销毁现场的消毒水气味还没散尽,陈默的尸体已经冷透了。林悦蹲在警戒线内,乳胶手套捏着镊子挑起一点青绿色粉末,紫外线灯扫过的瞬间,粉末泛起诡异的银光,像撒在地上的星尘。
剧毒,她声音发紧,指尖在证物袋上掐出白痕,和三年前我妈胃里的残留物成分完全一致。
苏然的目光落在尸体旁的符号上。
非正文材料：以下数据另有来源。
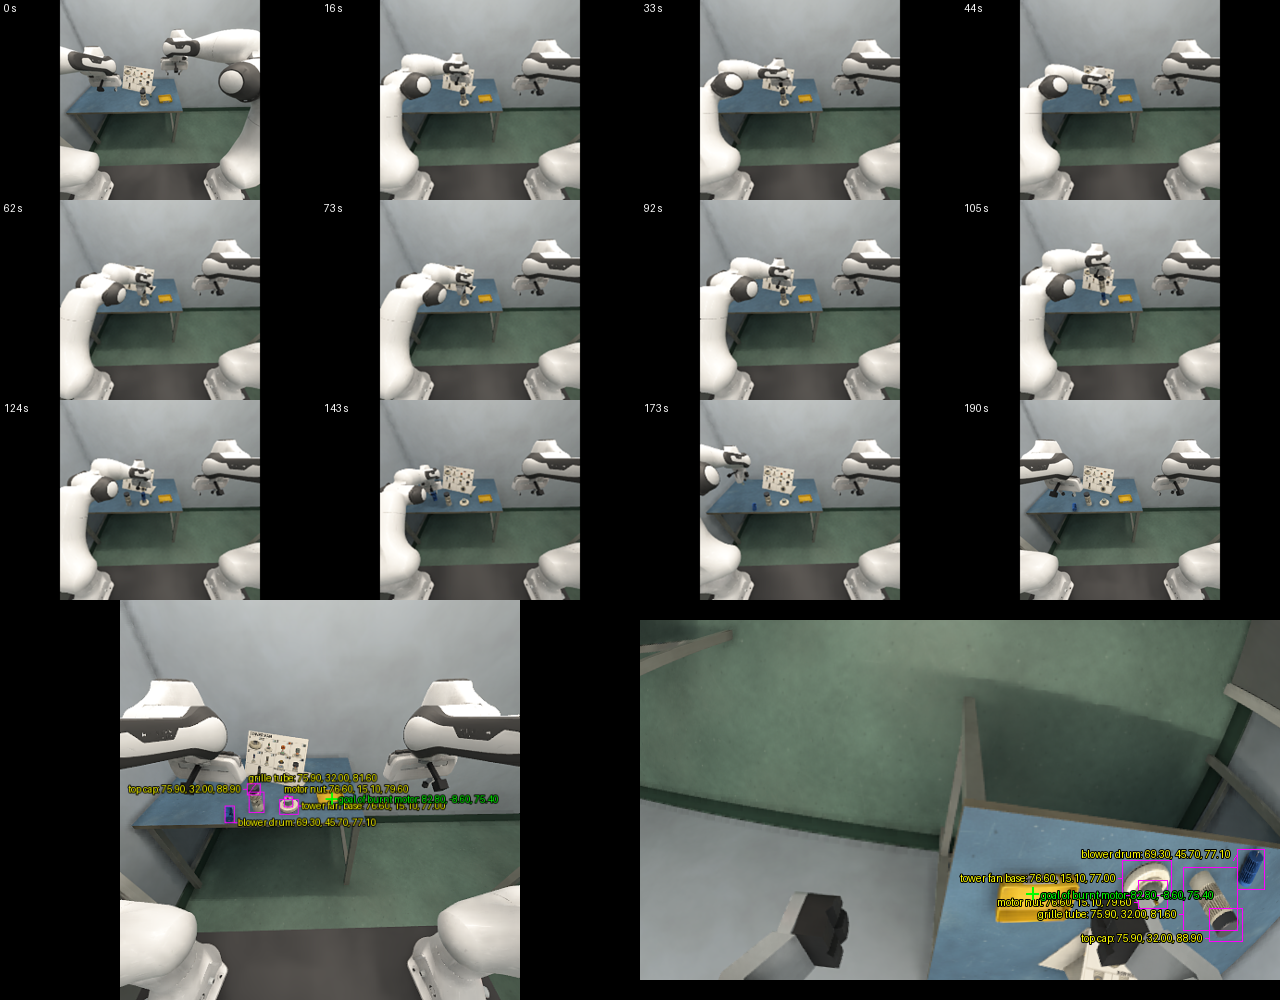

那是个扭曲的五角星,每个角都被刻意拉长成蛇头的形状,粉末勾勒的线条边缘沾着细微的纤维——看起来像是某种高档西装的料子。她踢开脚边的碎玻璃,鞋跟在水泥地上敲出闷响:陈默昨天还在跟我核对销毁清单,他说这批过期疫苗里混进了不该有的东西。
警戒线外传来骚动,市公安局的人挤开围观的研究员。李队摘下墨镜时,苏然正盯着尸体手腕上的表——时针停在凌晨三点十七分,表蒙子裂成蛛网,表盘里卡着半片深棕色的皮革。
初步判断是氰化物中毒,法医掀开白布的一角,陈默的嘴唇泛着紫黑,但具体毒理得等化验。
林悦突然站起来,手套擦过白大褂下摆:“不用等了,这是‘蛇绿’。”她从证物箱里翻出三年前的卷宗照片,泛黄的纸页上,死者口腔里的残留物同样泛着青绿色,当年全市只有三家实验室能合成这种化合物,其中一家就是市长的女婿控股的生物科技公司。
苏然的视线扫过墙角。那里躺着一枚银质袖扣,刻着市徽的图案,边缘还沾着点干涸的暗红——像极了陈默的血。她弯腰捡起时,金属表面的温度低得刺骨,背面刻着的“Z”字被磨得发亮。赵市长的?李队凑过来,眉头拧成疙瘩,他昨晚确实来过销毁场督查,十点就走了。
走了不代表没回来。林悦的声音带着颤音,她突然抓住苏然的胳膊,白大褂袖口露出的疤痕在灯光下泛白,三年前我妈举报那家公司非法生产,第二天就死在家里,当时现场也有这个符号。
苏然把袖扣放进证物袋,拉链声在寂静的仓库里格外刺耳。她注意到袖扣内侧有道新鲜的划痕,像是被什么硬物刮过。墙角的监控探头对着天花板,数据线被齐根剪断,切口很整齐,像是专业工具弄的。陈默的电脑呢?她突然问。
实习生小张脸色惨白地递过平板电脑:早上发现他没打卡,我们来仓库找,就看到……电脑在他办公桌抽屉里锁着,但硬盘不见了。
苏然的手指在平板屏幕上滑动,陈默的聊天记录停留在昨晚十点二十分:他们知道我发现了,那个编号734的批次根本不是疫苗。后面跟着个定位共享,正是销毁场的坐标。
734批次?林悦突然提高声音,她翻开销毁清单,手指点在某行字上,这里登记的是过期流感疫苗,但陈默昨天跟我说,他抽检时发现里面是透明液体,不是疫苗该有的乳白色。
仓库外传来警笛声,苏然抬头看见赵市长的车停在警戒线外。老人穿着黑色风衣,头发比上次见时白了不少,正跟李队说着什么,手指无意识地摩挲着西装袖口——左边的袖口空着。
他在撒谎。苏然低声说,她注意到赵市长的右手食指缠着创可贴,边缘渗出点血渍,袖扣内侧的划痕,可能是他自己弄的。
林悦突然冲向仓库深处的冰柜,电子锁的密码提示音在空旷的房间里回荡。她输入一串数字,冰柜嗡鸣着打开,白雾散尽后,里面的架子空了大半,只有最底层放着个贴着734标签的金属盒,盒盖敞着,里面空空如也。